An article about DMT, written in around 2003, I think.
I remember the first time I smoked DMT.
We’d been trying the whole afternoon, stuffing small mothballs of brown waxy NN-DMT into a makeshift pipe made of coiled wire and a broken vase. Even at R200 a hit, which would only last 10-20 minutes, we were relieved that we’d bought a lot. The smoke was foul. It tasted like the copper wire in the pipe was melting down our throats, burning our lips, irreparably damaging us….On the third try though, I got it right.
The third toke pushed itself deep down into what had once been my lungs, for I was no longer a creature with lungs, or indeed one capable of breathing. My body expanded, or dissipated, or unfolded into some totally different space with totally different properties, yet there I was, on the floor, head on a pillow. Maybe it was my mind that was unfolding. The first few seconds were sheer blinding intensity. I did not know whether my eyes were open or closed, so intense and impossible were the pulsating mandala visuals and the sensation of pure, pure speed. I tore through space and time, into a timeless knowledge, a vast, horrifying understanding. I saw myself, an arbitrary ego-bound cluster of social conditioning and reactionary over-generalised programming. Little more than an automated process. Yet here, outside of linear time, I could see something else.
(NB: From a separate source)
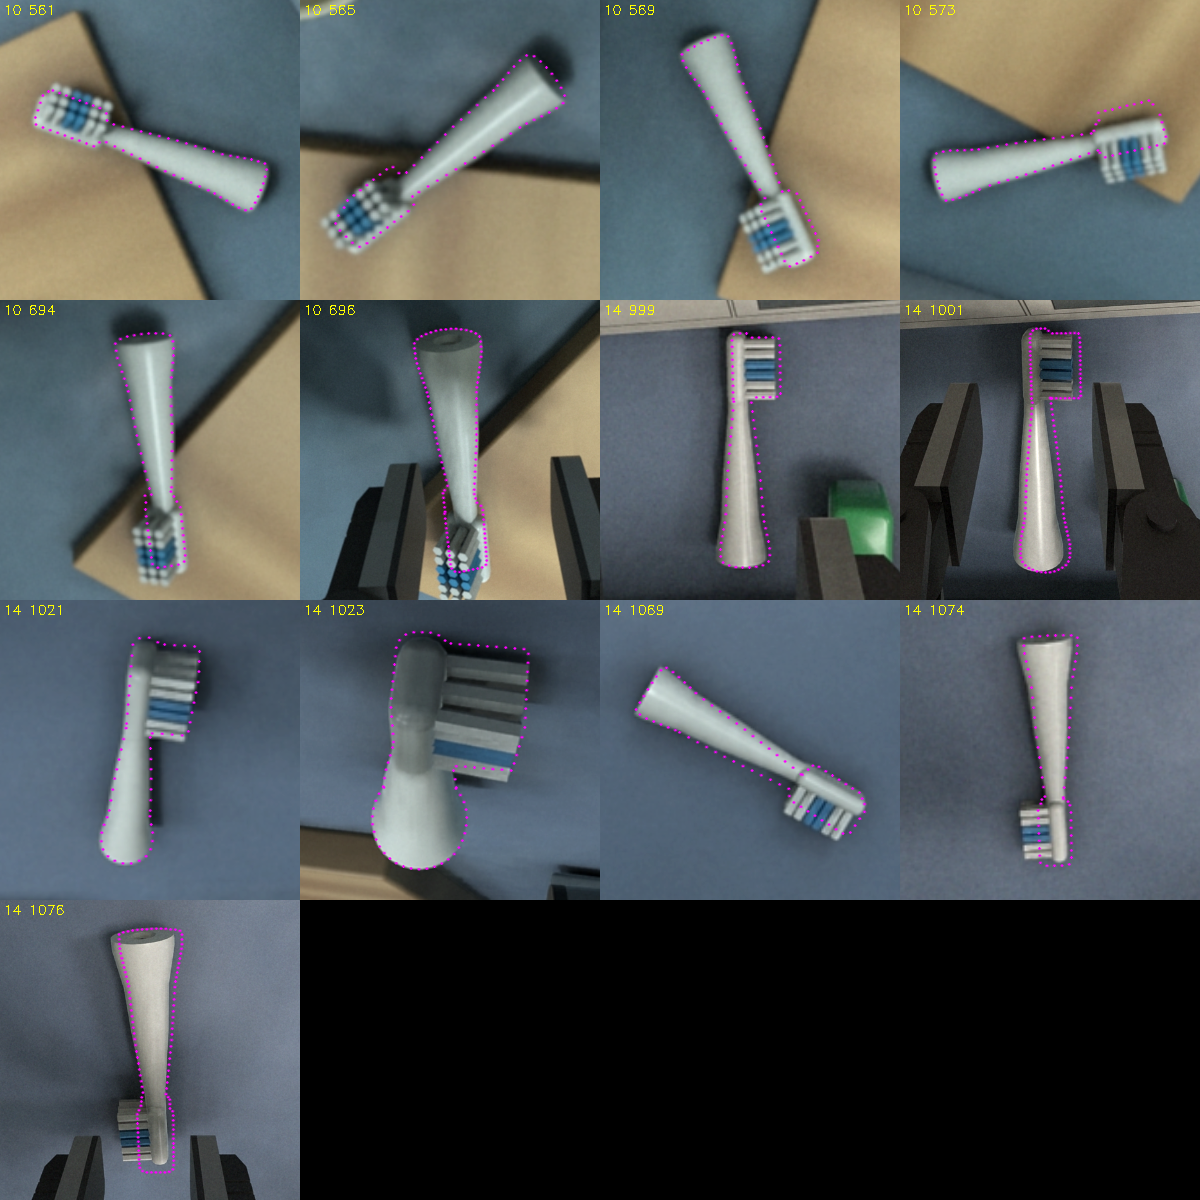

The space around me and inside me had been recontextualised – there was an aesthetic grid placed over mine, and it was not from this world. This strange futuristic mayan/egyptian theme had infiltrated my reality and I could almost grasp how it was related to the mystery I was experiencing. Indeed, there was a strange familiarity to the whole thing, as if I knew this space absolutely, and was trying to remember….Millennia passed.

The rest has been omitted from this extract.